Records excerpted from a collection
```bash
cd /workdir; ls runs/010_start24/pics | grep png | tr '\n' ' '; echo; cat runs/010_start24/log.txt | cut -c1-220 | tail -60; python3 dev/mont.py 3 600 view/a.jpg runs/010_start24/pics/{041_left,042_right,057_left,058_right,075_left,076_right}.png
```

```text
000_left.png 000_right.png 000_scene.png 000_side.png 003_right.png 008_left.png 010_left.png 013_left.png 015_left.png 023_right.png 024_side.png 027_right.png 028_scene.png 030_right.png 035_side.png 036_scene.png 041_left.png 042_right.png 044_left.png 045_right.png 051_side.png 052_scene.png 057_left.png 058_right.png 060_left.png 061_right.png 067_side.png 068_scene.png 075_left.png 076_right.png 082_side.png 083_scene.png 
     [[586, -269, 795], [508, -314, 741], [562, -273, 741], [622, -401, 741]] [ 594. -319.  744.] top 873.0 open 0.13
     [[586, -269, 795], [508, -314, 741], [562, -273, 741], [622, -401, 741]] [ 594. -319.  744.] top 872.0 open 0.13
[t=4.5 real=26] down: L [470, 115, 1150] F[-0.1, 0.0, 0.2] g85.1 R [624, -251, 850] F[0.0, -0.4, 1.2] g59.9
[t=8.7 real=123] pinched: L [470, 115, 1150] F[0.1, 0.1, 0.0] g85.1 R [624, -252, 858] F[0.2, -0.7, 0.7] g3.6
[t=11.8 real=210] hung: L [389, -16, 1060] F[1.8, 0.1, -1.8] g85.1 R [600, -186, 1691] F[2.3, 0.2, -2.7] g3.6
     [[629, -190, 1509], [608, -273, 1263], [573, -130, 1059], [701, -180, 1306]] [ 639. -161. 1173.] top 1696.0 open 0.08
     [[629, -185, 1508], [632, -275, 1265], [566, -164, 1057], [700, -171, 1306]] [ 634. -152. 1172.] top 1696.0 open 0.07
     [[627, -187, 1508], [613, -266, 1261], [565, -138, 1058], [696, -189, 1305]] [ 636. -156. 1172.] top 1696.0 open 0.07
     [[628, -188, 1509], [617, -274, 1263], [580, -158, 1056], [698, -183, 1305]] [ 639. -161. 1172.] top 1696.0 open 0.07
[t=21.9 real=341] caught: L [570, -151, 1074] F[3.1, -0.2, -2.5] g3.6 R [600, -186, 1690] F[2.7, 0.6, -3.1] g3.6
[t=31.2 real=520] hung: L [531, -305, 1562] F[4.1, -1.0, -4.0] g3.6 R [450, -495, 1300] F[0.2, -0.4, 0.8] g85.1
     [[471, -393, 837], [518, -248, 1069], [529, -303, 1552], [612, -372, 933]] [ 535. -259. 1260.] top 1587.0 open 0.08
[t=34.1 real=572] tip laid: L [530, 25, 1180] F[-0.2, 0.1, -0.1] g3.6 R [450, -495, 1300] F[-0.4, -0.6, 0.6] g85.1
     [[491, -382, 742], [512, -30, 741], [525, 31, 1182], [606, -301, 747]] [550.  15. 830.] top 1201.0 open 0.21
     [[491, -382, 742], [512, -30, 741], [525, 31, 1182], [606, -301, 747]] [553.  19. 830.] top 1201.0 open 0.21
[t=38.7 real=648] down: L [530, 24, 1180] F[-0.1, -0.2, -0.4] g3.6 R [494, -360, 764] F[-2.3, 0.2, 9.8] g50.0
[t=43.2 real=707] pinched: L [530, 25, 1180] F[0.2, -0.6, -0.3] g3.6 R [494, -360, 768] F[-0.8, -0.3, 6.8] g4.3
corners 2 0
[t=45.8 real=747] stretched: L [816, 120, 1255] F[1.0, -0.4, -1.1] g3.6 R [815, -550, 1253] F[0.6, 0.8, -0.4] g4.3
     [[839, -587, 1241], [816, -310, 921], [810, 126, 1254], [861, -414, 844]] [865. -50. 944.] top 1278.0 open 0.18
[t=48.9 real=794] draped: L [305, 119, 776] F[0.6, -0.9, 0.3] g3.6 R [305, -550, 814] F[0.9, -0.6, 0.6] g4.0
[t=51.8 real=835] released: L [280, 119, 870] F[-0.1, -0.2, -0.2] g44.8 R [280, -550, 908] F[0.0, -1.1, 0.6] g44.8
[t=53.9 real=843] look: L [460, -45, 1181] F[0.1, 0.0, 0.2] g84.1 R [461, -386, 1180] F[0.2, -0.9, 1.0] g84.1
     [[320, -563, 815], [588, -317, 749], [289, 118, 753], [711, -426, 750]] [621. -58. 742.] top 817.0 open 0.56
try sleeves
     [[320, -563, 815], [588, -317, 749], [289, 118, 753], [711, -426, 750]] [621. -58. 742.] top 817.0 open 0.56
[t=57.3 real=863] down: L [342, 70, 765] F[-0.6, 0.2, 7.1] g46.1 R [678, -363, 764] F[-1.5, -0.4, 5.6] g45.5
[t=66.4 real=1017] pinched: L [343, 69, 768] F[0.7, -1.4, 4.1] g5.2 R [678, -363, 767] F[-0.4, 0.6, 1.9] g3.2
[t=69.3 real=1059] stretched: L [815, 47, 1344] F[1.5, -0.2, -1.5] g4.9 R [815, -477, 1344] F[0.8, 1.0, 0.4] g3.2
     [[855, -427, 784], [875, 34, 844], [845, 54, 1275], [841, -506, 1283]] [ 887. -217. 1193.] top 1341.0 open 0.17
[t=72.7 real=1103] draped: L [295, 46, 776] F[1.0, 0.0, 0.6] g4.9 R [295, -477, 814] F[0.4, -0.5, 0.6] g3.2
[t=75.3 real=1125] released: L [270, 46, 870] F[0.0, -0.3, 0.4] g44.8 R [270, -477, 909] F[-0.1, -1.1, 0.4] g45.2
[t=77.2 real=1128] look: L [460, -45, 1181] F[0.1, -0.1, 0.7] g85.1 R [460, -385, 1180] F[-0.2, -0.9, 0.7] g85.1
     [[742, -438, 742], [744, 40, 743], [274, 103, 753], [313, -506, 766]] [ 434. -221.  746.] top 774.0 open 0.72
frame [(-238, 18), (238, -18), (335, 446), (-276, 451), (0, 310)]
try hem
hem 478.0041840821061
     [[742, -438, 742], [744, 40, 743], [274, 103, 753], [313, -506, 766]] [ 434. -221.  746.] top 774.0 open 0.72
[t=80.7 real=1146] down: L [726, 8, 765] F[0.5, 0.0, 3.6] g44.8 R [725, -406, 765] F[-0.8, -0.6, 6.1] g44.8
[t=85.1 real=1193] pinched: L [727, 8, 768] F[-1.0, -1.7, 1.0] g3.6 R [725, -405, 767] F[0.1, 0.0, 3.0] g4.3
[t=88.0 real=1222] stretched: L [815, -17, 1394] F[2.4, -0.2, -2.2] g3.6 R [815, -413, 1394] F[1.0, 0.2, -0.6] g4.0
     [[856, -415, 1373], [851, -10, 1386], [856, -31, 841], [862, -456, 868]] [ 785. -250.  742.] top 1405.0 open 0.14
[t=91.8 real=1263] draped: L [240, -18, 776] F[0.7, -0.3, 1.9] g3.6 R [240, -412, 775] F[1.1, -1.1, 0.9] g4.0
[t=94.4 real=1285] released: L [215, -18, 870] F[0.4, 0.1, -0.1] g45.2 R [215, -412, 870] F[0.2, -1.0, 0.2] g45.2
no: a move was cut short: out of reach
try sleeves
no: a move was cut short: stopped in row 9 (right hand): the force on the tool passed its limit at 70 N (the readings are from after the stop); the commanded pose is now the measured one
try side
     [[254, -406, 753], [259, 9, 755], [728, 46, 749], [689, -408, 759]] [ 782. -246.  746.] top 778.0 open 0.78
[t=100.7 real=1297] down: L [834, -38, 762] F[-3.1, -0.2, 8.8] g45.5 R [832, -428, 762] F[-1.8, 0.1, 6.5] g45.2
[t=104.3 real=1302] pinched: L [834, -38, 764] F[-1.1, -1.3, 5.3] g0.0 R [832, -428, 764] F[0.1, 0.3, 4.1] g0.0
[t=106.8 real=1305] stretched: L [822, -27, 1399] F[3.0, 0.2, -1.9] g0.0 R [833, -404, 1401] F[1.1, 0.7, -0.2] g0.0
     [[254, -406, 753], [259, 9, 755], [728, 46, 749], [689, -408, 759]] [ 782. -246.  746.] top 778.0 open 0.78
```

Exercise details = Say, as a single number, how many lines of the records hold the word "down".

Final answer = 5